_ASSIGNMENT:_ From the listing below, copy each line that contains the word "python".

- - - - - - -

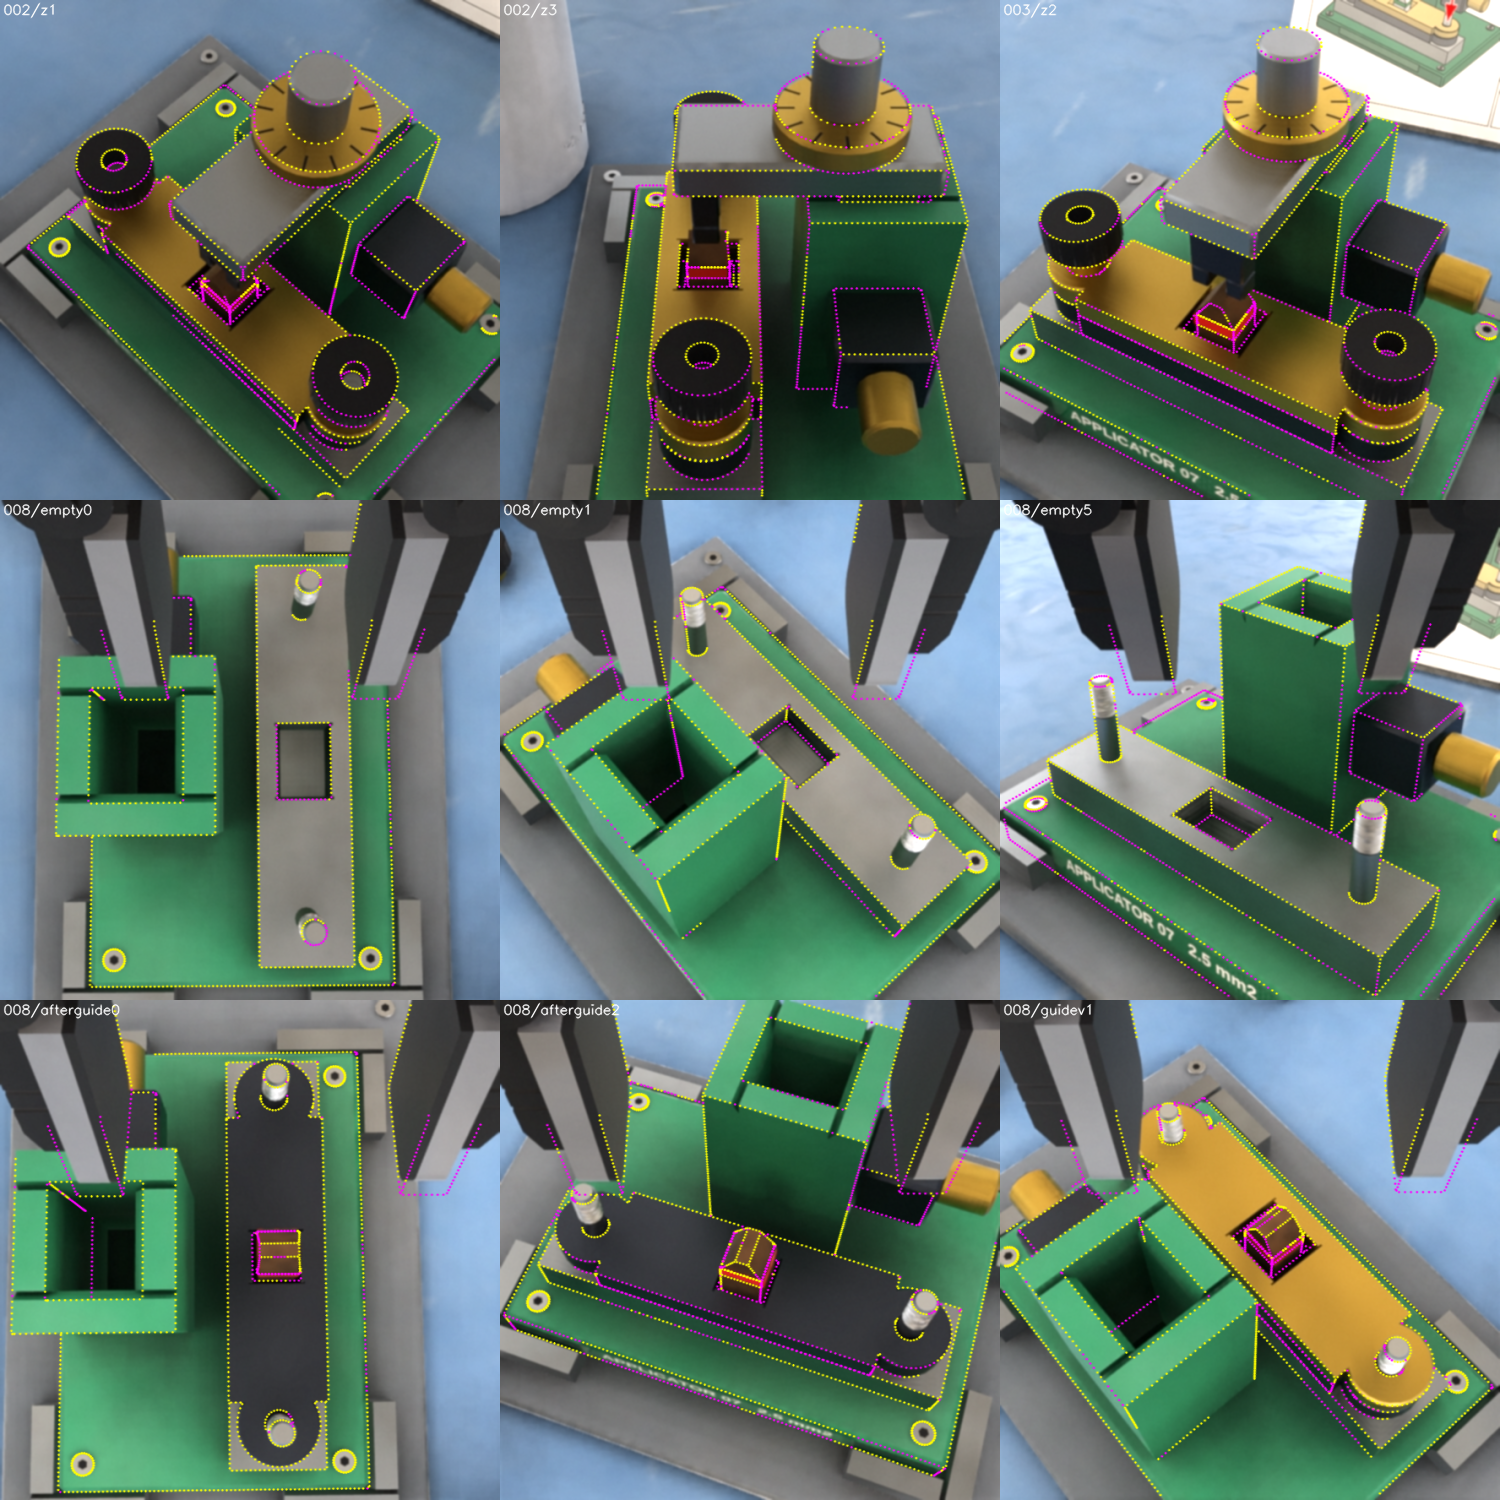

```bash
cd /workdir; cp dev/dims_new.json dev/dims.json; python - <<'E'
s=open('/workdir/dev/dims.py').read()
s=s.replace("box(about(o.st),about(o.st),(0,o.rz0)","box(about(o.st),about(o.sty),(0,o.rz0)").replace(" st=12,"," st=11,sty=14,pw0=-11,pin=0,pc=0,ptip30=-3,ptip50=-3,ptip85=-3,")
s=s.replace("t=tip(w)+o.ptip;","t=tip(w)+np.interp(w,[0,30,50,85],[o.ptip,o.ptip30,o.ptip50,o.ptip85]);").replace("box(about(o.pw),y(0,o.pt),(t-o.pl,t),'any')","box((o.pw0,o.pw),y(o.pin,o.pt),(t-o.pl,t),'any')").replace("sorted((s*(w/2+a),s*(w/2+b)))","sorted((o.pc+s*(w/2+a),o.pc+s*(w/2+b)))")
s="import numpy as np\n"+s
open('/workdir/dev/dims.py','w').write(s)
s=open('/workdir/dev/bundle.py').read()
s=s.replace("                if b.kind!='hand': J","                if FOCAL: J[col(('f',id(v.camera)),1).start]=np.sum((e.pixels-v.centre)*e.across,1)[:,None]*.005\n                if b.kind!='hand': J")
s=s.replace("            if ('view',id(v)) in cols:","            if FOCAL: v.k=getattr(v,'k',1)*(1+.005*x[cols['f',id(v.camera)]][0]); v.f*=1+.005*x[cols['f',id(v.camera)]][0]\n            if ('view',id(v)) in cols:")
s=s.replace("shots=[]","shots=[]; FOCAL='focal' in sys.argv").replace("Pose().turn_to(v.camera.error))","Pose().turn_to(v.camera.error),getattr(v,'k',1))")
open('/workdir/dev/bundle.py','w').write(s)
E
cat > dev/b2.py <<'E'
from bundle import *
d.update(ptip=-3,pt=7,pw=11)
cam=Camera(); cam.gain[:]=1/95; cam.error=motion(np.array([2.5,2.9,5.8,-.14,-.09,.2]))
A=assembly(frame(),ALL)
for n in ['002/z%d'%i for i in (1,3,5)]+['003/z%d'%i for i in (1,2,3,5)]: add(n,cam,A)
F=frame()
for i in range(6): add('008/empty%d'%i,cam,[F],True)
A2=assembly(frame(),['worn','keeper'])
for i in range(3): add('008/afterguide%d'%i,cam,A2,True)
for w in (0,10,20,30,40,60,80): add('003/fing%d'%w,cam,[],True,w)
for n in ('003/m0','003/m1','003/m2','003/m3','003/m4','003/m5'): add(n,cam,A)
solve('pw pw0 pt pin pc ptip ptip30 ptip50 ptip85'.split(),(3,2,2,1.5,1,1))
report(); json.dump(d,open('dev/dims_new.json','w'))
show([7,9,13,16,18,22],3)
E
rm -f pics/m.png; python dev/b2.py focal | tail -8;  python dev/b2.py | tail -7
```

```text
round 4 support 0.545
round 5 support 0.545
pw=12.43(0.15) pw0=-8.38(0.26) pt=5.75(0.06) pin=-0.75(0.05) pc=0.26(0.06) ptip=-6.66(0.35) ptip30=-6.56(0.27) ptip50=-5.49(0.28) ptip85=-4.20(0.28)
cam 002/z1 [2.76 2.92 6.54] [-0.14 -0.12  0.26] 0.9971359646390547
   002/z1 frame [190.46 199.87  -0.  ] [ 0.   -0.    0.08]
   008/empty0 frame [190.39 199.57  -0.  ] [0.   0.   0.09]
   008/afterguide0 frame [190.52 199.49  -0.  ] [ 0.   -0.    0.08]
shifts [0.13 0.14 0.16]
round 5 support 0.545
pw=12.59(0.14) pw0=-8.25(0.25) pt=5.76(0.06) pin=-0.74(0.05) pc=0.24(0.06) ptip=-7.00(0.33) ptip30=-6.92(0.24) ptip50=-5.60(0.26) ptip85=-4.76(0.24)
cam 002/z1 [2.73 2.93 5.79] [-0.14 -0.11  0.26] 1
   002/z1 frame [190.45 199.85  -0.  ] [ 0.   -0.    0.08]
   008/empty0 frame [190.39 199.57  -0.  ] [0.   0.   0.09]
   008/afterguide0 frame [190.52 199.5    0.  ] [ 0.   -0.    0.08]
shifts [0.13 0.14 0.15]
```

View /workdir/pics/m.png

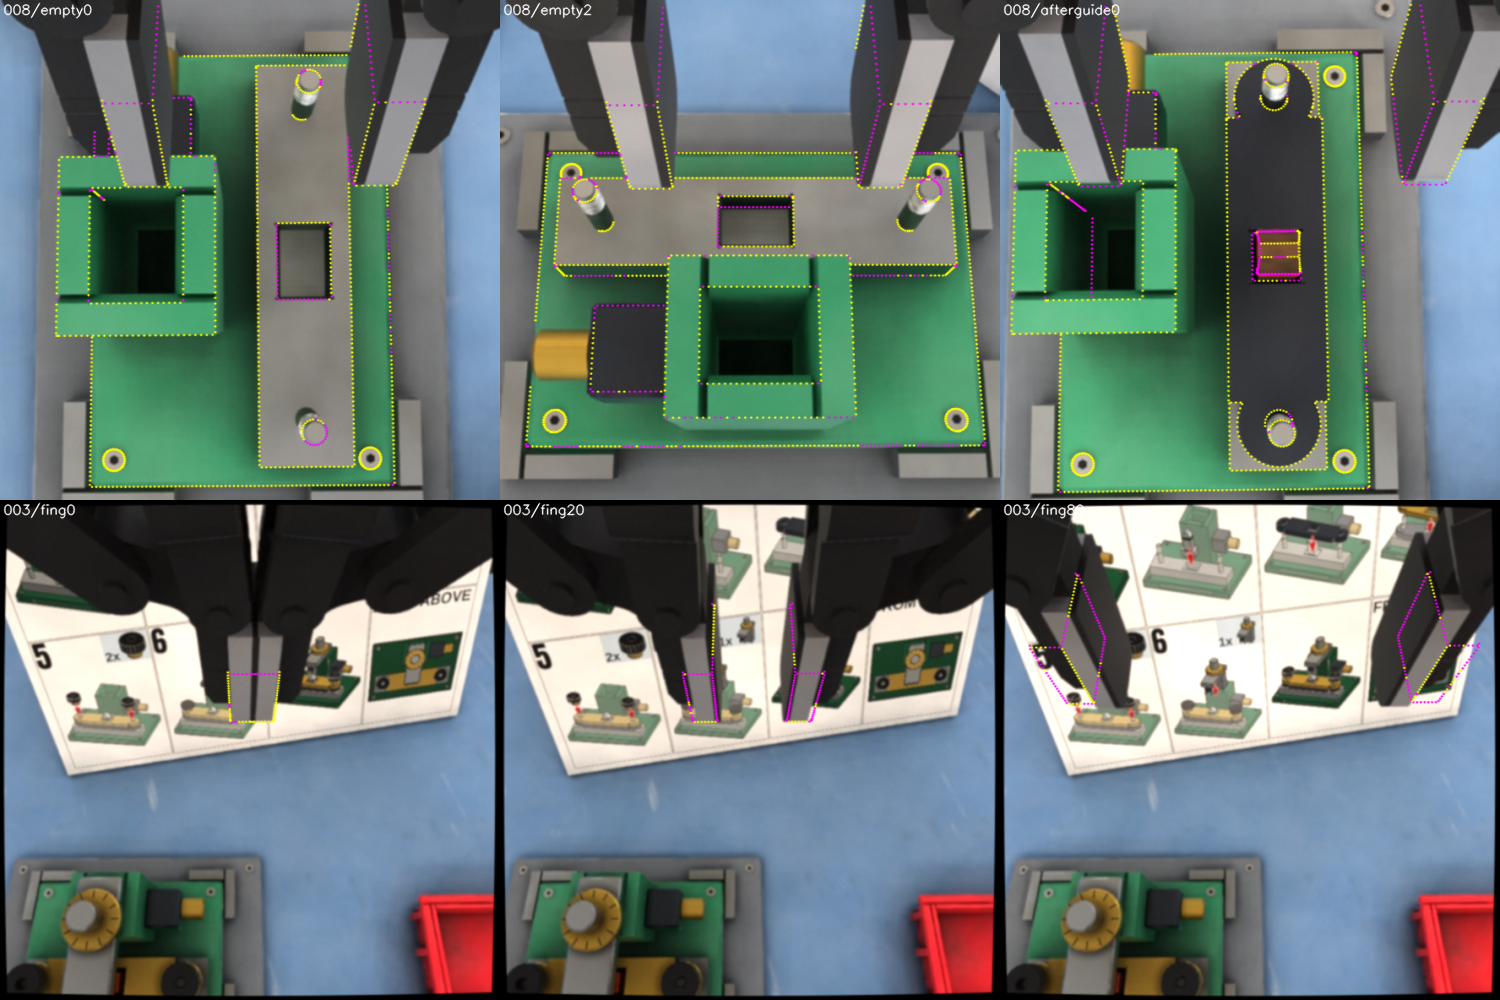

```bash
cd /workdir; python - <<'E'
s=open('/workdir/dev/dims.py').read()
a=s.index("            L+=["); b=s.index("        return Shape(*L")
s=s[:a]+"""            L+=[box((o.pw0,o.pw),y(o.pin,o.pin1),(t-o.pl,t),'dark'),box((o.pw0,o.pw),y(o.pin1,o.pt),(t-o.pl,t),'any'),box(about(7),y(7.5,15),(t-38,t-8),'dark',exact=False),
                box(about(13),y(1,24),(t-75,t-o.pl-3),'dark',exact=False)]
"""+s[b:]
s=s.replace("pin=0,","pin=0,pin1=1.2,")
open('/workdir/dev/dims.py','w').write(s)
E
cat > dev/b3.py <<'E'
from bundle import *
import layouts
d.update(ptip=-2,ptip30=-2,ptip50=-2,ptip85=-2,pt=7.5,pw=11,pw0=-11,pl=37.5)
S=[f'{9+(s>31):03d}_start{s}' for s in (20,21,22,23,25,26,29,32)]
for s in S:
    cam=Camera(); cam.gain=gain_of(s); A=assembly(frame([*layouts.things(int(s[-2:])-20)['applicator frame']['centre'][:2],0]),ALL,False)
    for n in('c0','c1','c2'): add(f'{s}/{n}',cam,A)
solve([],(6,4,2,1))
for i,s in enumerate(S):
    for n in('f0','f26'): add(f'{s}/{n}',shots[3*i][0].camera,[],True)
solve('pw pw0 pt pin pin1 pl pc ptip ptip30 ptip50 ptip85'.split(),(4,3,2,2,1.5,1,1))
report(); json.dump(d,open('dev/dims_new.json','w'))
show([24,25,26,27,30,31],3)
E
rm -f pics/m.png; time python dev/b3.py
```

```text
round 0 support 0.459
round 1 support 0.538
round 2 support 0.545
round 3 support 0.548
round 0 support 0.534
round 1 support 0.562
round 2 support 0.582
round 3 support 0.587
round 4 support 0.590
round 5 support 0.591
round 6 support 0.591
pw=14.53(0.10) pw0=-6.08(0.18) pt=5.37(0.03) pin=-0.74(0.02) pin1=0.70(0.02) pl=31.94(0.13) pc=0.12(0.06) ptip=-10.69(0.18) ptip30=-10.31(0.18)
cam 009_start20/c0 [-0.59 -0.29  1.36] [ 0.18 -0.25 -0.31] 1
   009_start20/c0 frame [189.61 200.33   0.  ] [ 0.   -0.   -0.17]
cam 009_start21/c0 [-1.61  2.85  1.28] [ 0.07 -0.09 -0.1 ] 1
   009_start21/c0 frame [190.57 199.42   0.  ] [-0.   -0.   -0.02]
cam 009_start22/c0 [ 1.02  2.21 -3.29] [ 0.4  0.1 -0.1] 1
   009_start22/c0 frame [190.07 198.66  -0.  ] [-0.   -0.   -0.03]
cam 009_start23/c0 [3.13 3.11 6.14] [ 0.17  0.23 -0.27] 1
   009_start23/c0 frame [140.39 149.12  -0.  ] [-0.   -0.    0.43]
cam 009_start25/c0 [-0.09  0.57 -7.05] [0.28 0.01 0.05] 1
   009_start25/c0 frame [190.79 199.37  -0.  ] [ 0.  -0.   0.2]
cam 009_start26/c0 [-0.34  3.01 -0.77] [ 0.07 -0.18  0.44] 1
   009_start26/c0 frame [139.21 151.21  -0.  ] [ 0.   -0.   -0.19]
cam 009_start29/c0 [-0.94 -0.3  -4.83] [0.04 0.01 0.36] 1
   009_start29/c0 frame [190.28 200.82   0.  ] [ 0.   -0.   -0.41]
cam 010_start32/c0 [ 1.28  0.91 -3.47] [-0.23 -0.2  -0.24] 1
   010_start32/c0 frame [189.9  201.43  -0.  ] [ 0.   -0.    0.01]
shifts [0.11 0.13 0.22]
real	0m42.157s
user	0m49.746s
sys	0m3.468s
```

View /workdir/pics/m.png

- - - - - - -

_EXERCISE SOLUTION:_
cd /workdir; cp dev/dims_new.json dev/dims.json; python - <<'E'
rm -f pics/m.png; python dev/b2.py focal | tail -8;  python dev/b2.py | tail -7
cd /workdir; python - <<'E'
rm -f pics/m.png; time python dev/b3.py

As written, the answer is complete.